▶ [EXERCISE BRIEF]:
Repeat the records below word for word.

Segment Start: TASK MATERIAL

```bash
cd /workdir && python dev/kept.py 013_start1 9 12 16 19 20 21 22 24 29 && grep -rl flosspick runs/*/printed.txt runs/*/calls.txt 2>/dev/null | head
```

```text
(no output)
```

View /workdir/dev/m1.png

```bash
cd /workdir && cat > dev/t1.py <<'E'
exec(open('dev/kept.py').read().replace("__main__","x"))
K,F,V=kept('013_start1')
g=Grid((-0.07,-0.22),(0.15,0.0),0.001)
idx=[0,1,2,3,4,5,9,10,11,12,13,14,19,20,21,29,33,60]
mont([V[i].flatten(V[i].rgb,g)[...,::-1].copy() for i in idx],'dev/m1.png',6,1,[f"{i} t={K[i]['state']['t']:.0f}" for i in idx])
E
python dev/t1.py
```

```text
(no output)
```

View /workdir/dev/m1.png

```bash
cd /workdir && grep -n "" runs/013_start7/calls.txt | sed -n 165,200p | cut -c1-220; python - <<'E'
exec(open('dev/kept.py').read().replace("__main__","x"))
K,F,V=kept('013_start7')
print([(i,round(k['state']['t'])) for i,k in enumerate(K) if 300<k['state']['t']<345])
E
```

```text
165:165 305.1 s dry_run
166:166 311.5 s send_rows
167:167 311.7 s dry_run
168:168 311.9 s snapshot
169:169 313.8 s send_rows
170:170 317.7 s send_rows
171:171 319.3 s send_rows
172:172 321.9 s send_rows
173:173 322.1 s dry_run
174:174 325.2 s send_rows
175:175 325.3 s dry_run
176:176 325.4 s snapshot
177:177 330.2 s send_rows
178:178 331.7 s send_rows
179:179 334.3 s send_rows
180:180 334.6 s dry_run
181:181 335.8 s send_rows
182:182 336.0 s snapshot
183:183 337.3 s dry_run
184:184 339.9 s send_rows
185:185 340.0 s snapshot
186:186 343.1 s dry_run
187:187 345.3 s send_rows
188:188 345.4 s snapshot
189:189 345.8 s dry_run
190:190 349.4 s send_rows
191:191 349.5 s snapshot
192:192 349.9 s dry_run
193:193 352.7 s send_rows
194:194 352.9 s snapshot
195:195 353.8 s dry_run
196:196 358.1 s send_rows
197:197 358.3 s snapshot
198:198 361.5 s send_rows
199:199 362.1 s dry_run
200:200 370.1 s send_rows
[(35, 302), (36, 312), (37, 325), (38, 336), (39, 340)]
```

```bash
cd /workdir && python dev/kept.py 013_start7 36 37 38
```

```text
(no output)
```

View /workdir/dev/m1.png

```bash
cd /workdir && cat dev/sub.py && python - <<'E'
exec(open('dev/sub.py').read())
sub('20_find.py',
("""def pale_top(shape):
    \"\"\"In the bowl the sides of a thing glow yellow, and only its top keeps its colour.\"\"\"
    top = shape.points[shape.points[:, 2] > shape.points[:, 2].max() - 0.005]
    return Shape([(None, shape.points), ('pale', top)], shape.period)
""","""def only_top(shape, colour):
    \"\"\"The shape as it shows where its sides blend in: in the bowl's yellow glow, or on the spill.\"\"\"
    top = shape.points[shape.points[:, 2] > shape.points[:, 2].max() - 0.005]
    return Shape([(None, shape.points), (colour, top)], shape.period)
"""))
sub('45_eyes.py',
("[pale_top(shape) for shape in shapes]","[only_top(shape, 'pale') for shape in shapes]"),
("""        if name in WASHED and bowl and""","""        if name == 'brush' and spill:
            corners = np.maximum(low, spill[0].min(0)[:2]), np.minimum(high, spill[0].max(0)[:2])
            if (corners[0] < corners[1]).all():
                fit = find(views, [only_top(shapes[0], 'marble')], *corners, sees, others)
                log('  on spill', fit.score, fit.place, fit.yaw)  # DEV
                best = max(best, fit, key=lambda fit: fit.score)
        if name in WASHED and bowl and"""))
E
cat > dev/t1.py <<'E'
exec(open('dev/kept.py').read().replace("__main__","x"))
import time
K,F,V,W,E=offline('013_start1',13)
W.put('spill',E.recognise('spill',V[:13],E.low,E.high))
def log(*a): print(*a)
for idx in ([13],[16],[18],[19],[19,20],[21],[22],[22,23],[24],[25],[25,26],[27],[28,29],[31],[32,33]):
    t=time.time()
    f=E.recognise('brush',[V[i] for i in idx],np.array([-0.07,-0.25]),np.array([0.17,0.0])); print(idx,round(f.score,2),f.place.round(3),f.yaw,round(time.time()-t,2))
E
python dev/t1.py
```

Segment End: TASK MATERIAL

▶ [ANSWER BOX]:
```bash
cd /workdir && python dev/kept.py 013_start1 9 12 16 19 20 21 22 24 29 && grep -rl flosspick runs/*/printed.txt runs/*/calls.txt 2>/dev/null | head
```

```text
(no output)
```

View /workdir/dev/m1.png

```bash
cd /workdir && cat > dev/t1.py <<'E'
exec(open('dev/kept.py').read().replace("__main__","x"))
K,F,V=kept('013_start1')
g=Grid((-0.07,-0.22),(0.15,0.0),0.001)
idx=[0,1,2,3,4,5,9,10,11,12,13,14,19,20,21,29,33,60]
mont([V[i].flatten(V[i].rgb,g)[...,::-1].copy() for i in idx],'dev/m1.png',6,1,[f"{i} t={K[i]['state']['t']:.0f}" for i in idx])
E
python dev/t1.py
```

```text
(no output)
```

View /workdir/dev/m1.png

```bash
cd /workdir && grep -n "" runs/013_start7/calls.txt | sed -n 165,200p | cut -c1-220; python - <<'E'
exec(open('dev/kept.py').read().replace("__main__","x"))
K,F,V=kept('013_start7')
print([(i,round(k['state']['t'])) for i,k in enumerate(K) if 300<k['state']['t']<345])
E
```

```text
165:165 305.1 s dry_run
166:166 311.5 s send_rows
167:167 311.7 s dry_run
168:168 311.9 s snapshot
169:169 313.8 s send_rows
170:170 317.7 s send_rows
171:171 319.3 s send_rows
172:172 321.9 s send_rows
173:173 322.1 s dry_run
174:174 325.2 s send_rows
175:175 325.3 s dry_run
176:176 325.4 s snapshot
177:177 330.2 s send_rows
178:178 331.7 s send_rows
179:179 334.3 s send_rows
180:180 334.6 s dry_run
181:181 335.8 s send_rows
182:182 336.0 s snapshot
183:183 337.3 s dry_run
184:184 339.9 s send_rows
185:185 340.0 s snapshot
186:186 343.1 s dry_run
187:187 345.3 s send_rows
188:188 345.4 s snapshot
189:189 345.8 s dry_run
190:190 349.4 s send_rows
191:191 349.5 s snapshot
192:192 349.9 s dry_run
193:193 352.7 s send_rows
194:194 352.9 s snapshot
195:195 353.8 s dry_run
196:196 358.1 s send_rows
197:197 358.3 s snapshot
198:198 361.5 s send_rows
199:199 362.1 s dry_run
200:200 370.1 s send_rows
[(35, 302), (36, 312), (37, 325), (38, 336), (39, 340)]
```

```bash
cd /workdir && python dev/kept.py 013_start7 36 37 38
```

```text
(no output)
```

View /workdir/dev/m1.png

```bash
cd /workdir && cat dev/sub.py && python - <<'E'
exec(open('dev/sub.py').read())
sub('20_find.py',
("""def pale_top(shape):
    \"\"\"In the bowl the sides of a thing glow yellow, and only its top keeps its colour.\"\"\"
    top = shape.points[shape.points[:, 2] > shape.points[:, 2].max() - 0.005]
    return Shape([(None, shape.points), ('pale', top)], shape.period)
""","""def only_top(shape, colour):
    \"\"\"The shape as it shows where its sides blend in: in the bowl's yellow glow, or on the spill.\"\"\"
    top = shape.points[shape.points[:, 2] > shape.points[:, 2].max() - 0.005]
    return Shape([(None, shape.points), (colour, top)], shape.period)
"""))
sub('45_eyes.py',
("[pale_top(shape) for shape in shapes]","[only_top(shape, 'pale') for shape in shapes]"),
("""        if name in WASHED and bowl and""","""        if name == 'brush' and spill:
            corners = np.maximum(low, spill[0].min(0)[:2]), np.minimum(high, spill[0].max(0)[:2])
            if (corners[0] < corners[1]).all():
                fit = find(views, [only_top(shapes[0], 'marble')], *corners, sees, others)
                log('  on spill', fit.score, fit.place, fit.yaw)  # DEV
                best = max(best, fit, key=lambda fit: fit.score)
        if name in WASHED and bowl and"""))
E
cat > dev/t1.py <<'E'
exec(open('dev/kept.py').read().replace("__main__","x"))
import time
K,F,V,W,E=offline('013_start1',13)
W.put('spill',E.recognise('spill',V[:13],E.low,E.high))
def log(*a): print(*a)
for idx in ([13],[16],[18],[19],[19,20],[21],[22],[22,23],[24],[25],[25,26],[27],[28,29],[31],[32,33]):
    t=time.time()
    f=E.recognise('brush',[V[i] for i in idx],np.array([-0.07,-0.25]),np.array([0.17,0.0])); print(idx,round(f.score,2),f.place.round(3),f.yaw,round(time.time()-t,2))
E
python dev/t1.py
```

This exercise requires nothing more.